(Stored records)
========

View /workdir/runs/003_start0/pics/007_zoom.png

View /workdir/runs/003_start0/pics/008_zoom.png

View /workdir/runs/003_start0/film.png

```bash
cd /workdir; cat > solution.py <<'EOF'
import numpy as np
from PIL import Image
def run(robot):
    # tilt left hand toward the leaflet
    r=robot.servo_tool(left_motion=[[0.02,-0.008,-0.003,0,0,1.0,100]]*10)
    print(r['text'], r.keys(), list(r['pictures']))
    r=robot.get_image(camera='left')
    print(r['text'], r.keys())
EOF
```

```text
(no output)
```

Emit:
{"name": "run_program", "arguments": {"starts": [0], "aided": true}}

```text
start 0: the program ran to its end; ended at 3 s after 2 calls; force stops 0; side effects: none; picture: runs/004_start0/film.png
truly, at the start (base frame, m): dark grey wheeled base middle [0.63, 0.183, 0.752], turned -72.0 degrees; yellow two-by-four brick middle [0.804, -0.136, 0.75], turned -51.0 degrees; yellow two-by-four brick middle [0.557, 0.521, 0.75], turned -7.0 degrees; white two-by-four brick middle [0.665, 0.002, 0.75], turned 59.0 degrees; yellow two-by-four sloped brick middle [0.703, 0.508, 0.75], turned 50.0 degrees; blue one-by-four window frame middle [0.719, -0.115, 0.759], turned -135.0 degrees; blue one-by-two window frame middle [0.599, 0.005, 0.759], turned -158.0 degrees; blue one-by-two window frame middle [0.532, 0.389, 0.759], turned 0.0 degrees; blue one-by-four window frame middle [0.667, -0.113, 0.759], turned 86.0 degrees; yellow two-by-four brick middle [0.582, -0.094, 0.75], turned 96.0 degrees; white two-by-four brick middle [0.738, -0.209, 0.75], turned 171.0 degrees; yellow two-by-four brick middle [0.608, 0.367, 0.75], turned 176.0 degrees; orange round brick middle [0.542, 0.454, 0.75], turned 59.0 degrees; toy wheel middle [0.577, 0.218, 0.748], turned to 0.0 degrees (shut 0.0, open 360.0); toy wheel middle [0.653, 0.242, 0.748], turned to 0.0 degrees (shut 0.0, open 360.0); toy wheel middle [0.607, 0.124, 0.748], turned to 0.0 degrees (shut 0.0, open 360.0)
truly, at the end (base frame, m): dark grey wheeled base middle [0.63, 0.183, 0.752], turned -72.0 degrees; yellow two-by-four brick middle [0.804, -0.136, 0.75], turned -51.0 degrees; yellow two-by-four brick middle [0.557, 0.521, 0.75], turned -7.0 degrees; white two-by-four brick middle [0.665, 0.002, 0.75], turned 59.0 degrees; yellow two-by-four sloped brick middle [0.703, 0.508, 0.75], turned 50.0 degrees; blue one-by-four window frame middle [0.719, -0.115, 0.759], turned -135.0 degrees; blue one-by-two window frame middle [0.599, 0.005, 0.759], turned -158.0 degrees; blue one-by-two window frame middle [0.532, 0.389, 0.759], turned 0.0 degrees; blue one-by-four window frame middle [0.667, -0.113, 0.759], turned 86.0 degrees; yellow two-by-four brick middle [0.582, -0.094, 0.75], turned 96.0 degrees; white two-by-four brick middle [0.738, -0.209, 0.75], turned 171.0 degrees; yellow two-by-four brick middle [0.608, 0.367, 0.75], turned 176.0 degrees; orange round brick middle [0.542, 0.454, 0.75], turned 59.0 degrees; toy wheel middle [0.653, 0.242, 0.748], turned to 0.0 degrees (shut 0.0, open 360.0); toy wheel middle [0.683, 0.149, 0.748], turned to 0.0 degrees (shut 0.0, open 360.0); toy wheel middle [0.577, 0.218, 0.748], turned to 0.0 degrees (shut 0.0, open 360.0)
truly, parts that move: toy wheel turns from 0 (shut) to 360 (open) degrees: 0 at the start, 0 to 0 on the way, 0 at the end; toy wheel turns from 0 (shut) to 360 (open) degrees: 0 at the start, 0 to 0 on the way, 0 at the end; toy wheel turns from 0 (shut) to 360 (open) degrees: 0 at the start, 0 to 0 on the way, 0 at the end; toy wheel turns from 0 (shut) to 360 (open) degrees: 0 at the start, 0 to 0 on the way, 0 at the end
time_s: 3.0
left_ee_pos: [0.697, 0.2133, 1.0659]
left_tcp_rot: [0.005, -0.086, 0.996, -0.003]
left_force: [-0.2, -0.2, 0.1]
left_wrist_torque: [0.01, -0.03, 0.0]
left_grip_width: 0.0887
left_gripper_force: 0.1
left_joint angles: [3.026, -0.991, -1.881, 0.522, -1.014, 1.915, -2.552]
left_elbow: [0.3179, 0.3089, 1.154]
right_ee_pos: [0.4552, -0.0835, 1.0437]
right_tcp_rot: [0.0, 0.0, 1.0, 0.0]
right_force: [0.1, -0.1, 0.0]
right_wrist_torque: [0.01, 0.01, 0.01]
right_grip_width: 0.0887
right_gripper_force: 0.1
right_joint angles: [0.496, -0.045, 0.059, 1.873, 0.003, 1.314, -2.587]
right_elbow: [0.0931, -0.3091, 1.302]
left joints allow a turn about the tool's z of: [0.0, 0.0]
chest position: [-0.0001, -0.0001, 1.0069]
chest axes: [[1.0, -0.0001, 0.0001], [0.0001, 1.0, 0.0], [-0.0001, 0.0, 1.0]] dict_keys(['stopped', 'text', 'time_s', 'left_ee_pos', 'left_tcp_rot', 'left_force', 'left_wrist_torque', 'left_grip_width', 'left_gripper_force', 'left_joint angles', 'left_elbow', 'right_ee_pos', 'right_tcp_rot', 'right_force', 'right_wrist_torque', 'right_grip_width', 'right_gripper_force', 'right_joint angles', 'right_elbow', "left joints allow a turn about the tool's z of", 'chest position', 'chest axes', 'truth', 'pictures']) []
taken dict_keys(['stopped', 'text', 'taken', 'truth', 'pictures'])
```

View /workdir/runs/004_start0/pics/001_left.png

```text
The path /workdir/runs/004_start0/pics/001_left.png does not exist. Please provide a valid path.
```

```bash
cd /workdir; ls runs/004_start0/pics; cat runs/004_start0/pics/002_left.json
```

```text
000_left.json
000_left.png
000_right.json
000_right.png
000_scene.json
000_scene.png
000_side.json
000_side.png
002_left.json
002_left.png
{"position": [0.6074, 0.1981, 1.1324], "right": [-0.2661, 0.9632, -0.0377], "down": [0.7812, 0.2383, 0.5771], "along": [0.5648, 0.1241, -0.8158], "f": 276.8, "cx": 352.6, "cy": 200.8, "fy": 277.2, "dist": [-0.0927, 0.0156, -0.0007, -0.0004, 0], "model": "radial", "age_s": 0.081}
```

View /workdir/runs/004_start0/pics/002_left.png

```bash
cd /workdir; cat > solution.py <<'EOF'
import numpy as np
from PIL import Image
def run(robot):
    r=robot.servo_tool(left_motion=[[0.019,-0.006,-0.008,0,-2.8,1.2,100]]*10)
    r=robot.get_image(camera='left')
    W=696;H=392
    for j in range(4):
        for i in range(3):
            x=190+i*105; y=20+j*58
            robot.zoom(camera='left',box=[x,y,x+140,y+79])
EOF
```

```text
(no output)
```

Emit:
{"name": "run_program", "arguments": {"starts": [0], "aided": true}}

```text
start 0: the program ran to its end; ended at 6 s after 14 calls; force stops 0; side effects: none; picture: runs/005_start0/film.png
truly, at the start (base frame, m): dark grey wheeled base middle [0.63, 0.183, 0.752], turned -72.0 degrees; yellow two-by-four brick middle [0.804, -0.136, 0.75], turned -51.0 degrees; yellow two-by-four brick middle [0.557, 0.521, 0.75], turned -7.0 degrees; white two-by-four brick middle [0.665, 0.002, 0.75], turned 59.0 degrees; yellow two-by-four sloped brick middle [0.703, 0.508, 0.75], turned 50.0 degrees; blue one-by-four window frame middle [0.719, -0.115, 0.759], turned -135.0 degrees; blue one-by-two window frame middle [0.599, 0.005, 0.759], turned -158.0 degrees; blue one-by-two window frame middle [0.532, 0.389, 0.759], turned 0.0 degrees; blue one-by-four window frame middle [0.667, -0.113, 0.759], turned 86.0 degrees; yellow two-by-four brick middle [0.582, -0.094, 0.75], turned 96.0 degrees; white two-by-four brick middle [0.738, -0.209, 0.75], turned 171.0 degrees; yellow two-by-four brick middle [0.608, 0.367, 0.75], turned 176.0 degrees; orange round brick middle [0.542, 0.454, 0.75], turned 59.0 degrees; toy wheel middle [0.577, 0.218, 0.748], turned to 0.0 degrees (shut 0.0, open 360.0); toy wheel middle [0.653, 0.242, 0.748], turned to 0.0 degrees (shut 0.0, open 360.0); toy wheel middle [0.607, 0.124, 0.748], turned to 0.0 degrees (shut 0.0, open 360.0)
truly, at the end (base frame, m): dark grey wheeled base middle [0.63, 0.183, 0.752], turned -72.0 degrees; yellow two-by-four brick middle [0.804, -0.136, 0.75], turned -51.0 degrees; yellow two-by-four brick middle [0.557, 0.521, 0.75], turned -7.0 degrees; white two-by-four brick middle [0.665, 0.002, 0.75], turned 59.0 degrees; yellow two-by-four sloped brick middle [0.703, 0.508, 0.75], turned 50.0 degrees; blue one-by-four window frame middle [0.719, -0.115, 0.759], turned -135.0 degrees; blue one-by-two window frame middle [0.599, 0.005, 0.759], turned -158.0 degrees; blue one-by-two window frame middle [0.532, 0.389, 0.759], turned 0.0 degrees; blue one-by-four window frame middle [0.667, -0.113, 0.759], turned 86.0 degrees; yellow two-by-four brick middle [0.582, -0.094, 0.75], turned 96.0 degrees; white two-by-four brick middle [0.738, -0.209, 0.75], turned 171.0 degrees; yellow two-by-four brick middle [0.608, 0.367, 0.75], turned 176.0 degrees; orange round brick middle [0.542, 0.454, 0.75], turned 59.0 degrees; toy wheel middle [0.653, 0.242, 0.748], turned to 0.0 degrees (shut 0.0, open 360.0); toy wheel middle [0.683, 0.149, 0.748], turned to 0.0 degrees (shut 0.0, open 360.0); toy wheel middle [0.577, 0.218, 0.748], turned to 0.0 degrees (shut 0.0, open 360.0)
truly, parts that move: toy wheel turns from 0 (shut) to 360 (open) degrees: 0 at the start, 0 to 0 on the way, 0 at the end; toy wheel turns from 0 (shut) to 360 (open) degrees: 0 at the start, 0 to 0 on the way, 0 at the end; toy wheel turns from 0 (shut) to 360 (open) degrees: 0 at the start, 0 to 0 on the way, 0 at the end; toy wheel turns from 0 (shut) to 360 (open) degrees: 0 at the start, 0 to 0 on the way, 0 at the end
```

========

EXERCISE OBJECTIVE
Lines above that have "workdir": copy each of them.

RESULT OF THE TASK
View /workdir/runs/003_start0/pics/007_zoom.png
View /workdir/runs/003_start0/pics/008_zoom.png
View /workdir/runs/003_start0/film.png
cd /workdir; cat > solution.py <<'EOF'
View /workdir/runs/004_start0/pics/001_left.png
The path /workdir/runs/004_start0/pics/001_left.png does not exist. Please provide a valid path.
cd /workdir; ls runs/004_start0/pics; cat runs/004_start0/pics/002_left.json
View /workdir/runs/004_start0/pics/002_left.png
cd /workdir; cat > solution.py <<'EOF'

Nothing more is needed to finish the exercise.